As described above, when the absolute value of the deviation e _n is below the predetermined value Th does not act differential term M _D, to prevent the unstable variation of the hot water temperature as a result, it is maintained in a stable state be able to. In addition, energy can be saved by preventing unstable fluctuations in the outlet heated water temperature.

Therefore, it is also possible to set a large value as the substantially non-zero differential constant K _D when the absolute value of the deviation e _n exceeds the predetermined value Th.
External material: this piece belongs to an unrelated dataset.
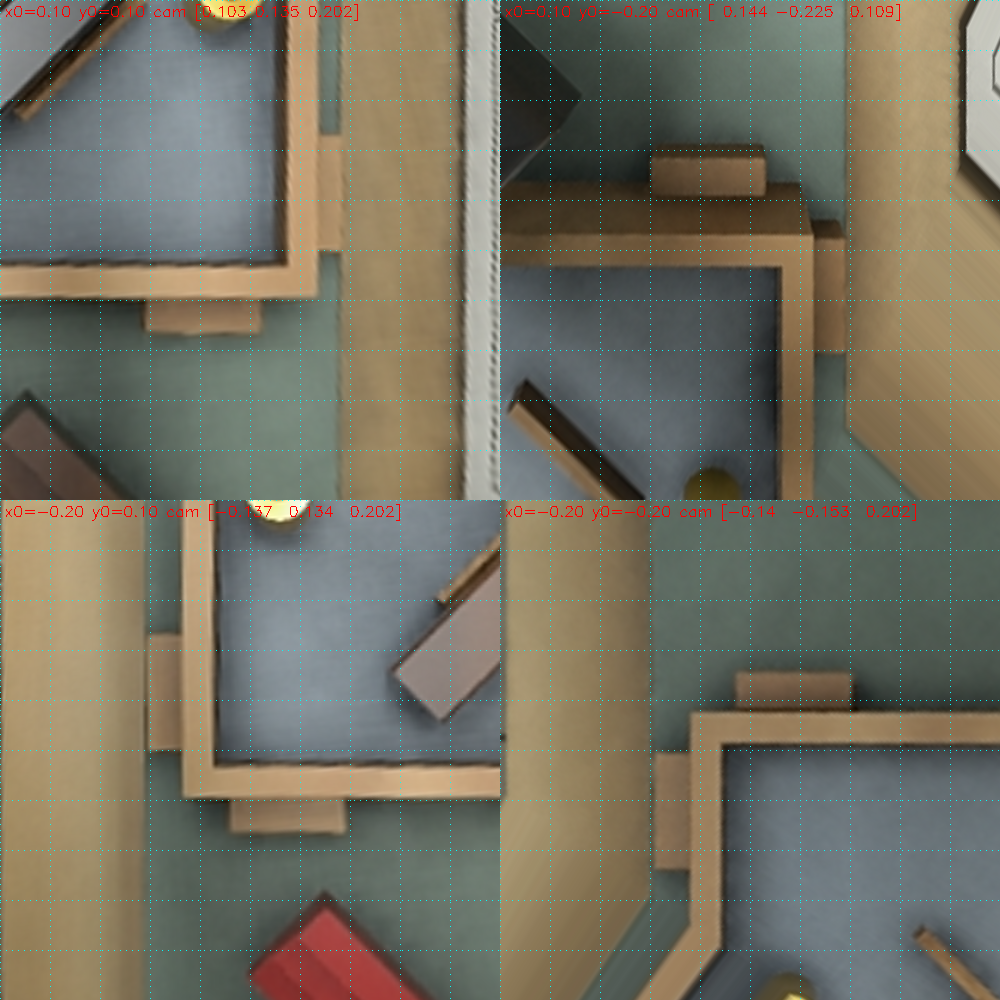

If the determination in the above step is NO, that is, as shown in the latter half of FIG. 6, there is a relatively large change in water amount, and the deviation e _n between the target temperature signal and the detected temperature signal exceeds the predetermined value Th. In that case, the following flow is executed. That is, the process proceeds to step, the proportional constant K _P , the integral constant K _I , and the differential constant K _D are read from the ROM 19, The PID output M _n is calculated by executing the normal PID calculation based on In step, PID output M _n calculated in step
The valve drive current i _V for the fuel control valve 4 is calculated based on the above, and in step, the fuel control valve 4 is driven by the valve drive current i _V , and the valve opening degree is detected as the target temperature TS.
Control to become.

As described above, when the deviation e _n exceeds a predetermined value Th, acts differential term M _D having a differential constant, K _D, which is set to a large value, the valve opening degree of the fuel control valve 4 is controlled It Therefore, it is possible to suppress the fluctuation of the outlet heated water temperature caused by the change of the water amount within a short time. That is, it is possible to maintain the high responsiveness and improve the rising characteristics of the tapping temperature.

BRIEF DESCRIPTION OF THE DRAWINGS FIG. 1 is a block diagram showing a configuration of the present invention, FIGS. 2 to 6 relate to a combustion control device for a water heater according to an embodiment of the present invention, and FIG. 2 shows the present invention. FIG. 3 is a block circuit diagram of a water heater applied, FIG. 3 is a block diagram of a combustion control device for a water heater according to an embodiment of the present invention, FIG. 4 is an explanatory diagram of differential constant switching, FIG. 5 is a flowchart, and FIG. Is the time chart, 7th
9 to 10 relate to a conventional example, FIG. 7 is a flowchart, and FIGS. 8 and 9 are time charts. 4 ... Fuel control valve 17 ... Target temperature setting means 18 ... Hot water temperature detection means 24 ... D operation control means 25 ... PID control means 27 ... Differential constant switching means

Claims (1)

[Claims] 1. A target temperature setting means for the outlet heated water temperature,
The outlet temperature of the fuel control valve is calculated based on the deviation between the target temperature signal from the outlet temperature detecting means, the target temperature signal from the target temperature setting means, and the detected temperature signal from the outlet temperature detecting means. In a combustion control device for a water heater provided with a PID control means for outputting the differential constant of the D operation control means in the PID control means, when the deviation is a predetermined value or less, to a differential constant of substantially zero, A combustion control device for a water heater, comprising differential constant switching means for switching to a differential constant that is substantially not zero when the deviation exceeds a predetermined value.